One of the more recent forms of Internet marketing, incentive marketing company is also called incentive compensation or incentive monetization. If you're unfamiliar with the concept, watch out for the Motivated marketing that occurs when advertisers come to a business and offer a product in exchange for having their website traffic and/or sales tracking. Incentive monetization is when you compensate an advertiser (such as a website owner) for letting you use his/her web site and/or content for free. Why would any company do that? There are many reasons why companies would want their advertisements and content to be placed on other people's web sites and pages without charge for example, if the ads are relevant to the content provided on the page, or if the ad is a "lighthouse" that provides useful information about what's going on with the company, its products and/or services, and why people should purchase them through the website.
So how can an Internet marketing firm make money off of this incentive marketing offer? It's relatively easy and relatively straightforward, depending upon how large your client list is and how much traffic you're trying to drive to your site. The first step is for the webmaster to set up incentive marketing offers that will make it possible for him/her to get paid for each visitor who clicks on the link to the advertiser's site. There are several approaches to this, including pay-per-click (PPC), pay-per-sale (PPS), and cost per lead (CPL).
Incentivized Internet marketing offers a simple way for webmasters to start making money from their websites and businesses. Essentially, the webmaster creates content on his/her site, advertises it via online media, and in return, the webmaster gets paid when a visitor performs some action such as clicking on the ad link. That action may be something as simple as entering a phone number or mailing in an email address, or something more complex, such as signing up for a list or purchasing a product. All of these actions are then tracked by the Internet service provider or CPA network that the webmaster is a member of. The business owner makes money when they are able to successfully deliver the incentives to their customers.

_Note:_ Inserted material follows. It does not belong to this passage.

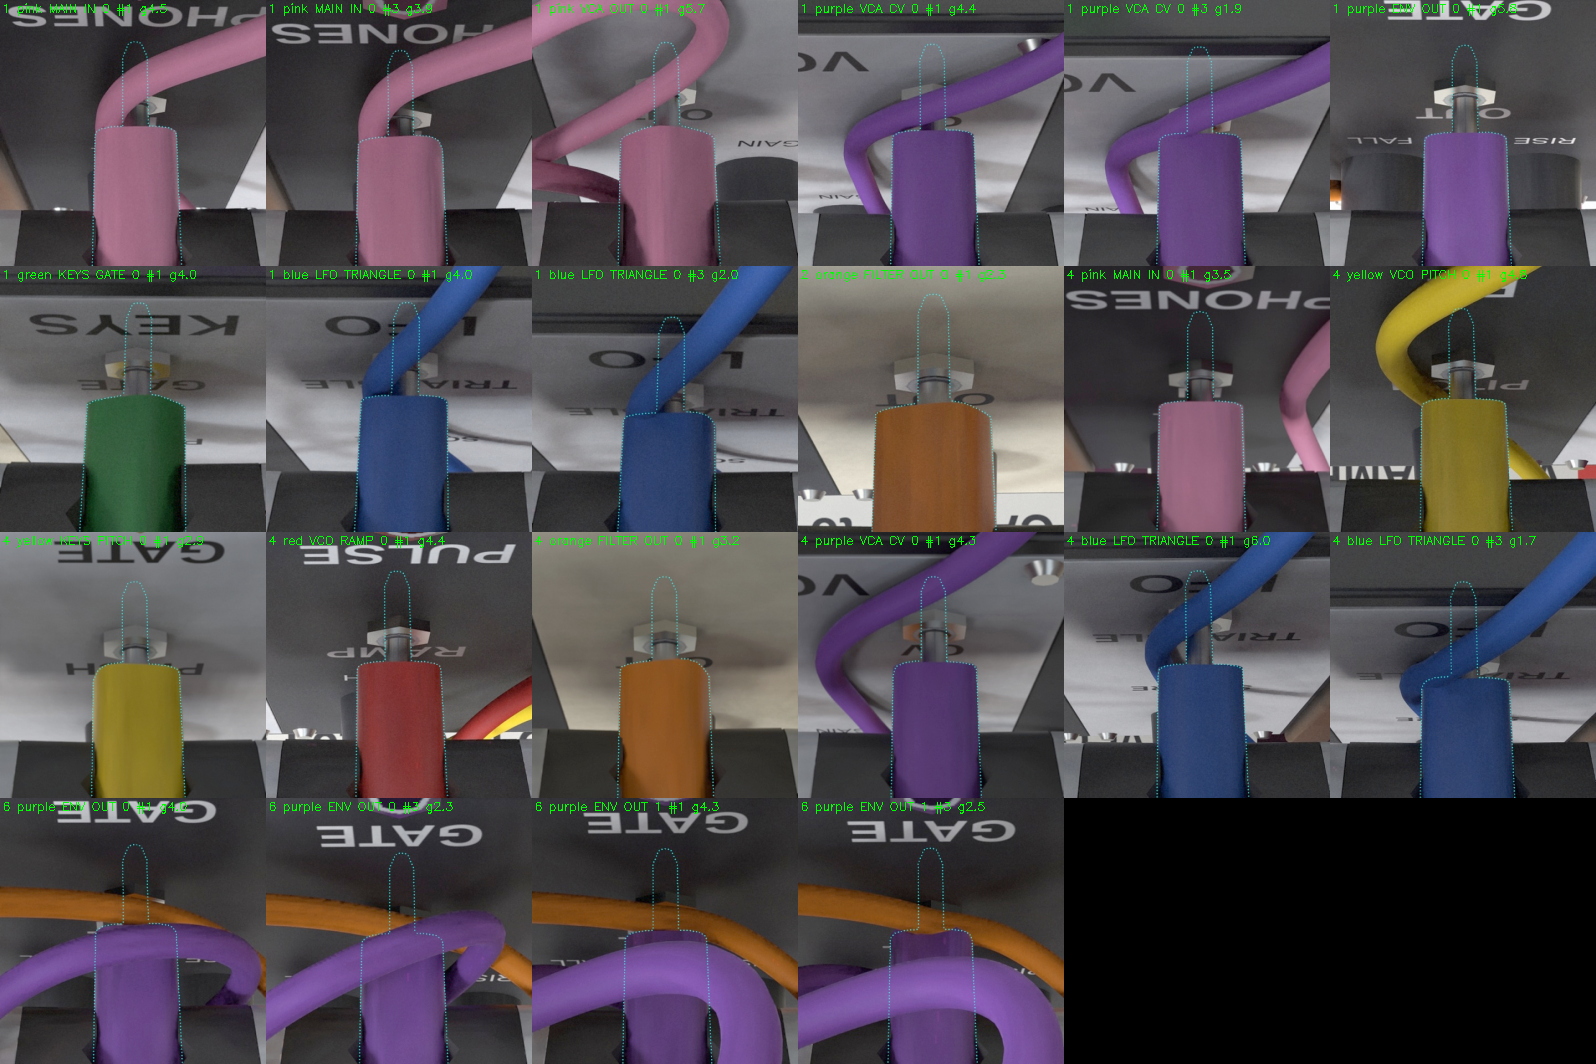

The process of creating the incentive marketing strategy begins when a client is chosen. The client is a representative of the company who goes on to perform a specific action in order to receive an incentive. This representation might be in the form of free web hosting, email addresses, or other products or services.
Once a decision is made on who will be the recipient of the incentives, it becomes much easier to choose the best method of delivery. One of the easiest and most common methods of incentivized marketing is for the Internet service provider to pay the advertising network for each click. This makes it easy for the Internet service provider to find the best affiliates and offer the best incentives to them. There is another method that is gaining in popularity, however. It involves the affiliate marketer creating their own incentive product.
The incentive marketing product should be targeted towards a particular group of people. For example, if the marketing plan is to attract new parents to their website, parents would be more inclined to sign up for a program that offers them discounts on baby strollers. The same thing could be said for students. The incentives need to be relative to the group the person belongs to. If the parent is a teacher, there might be a coupon available for a high school teacher, but the same coupon would probably not apply to someone who was already married.
In order to make the most of an incentivized marketing plan, the marketing manager must determine what type of incentives they will be providing. Some companies will simply provide a discount to customers who buy a certain number of tickets. Others may require customers to visit a certain web site or complete a survey. Still, others might offer a cash bonus for every sale or a percentage increase over the customer's original order. The most successful companies take the time to identify which customers will benefit the most from their incentive programs and then design the program so that it increases sales for those customers.
It can be tempting to use incentive marketing to reward customers for making purchases. However, this approach should only be used in situations where the customer makes a purchase without being prompted to do so. This can include but is not limited to, a customer purchasing a product off of a website that the incentive marketing company has control over. Using incentives as a marketing mix will result in an increase in sales only when the incentives are used to encourage customers to make a purchase. The use of incentives should be reserved for events where the goal is to enhance a customer's experience by providing a superior customer service experience.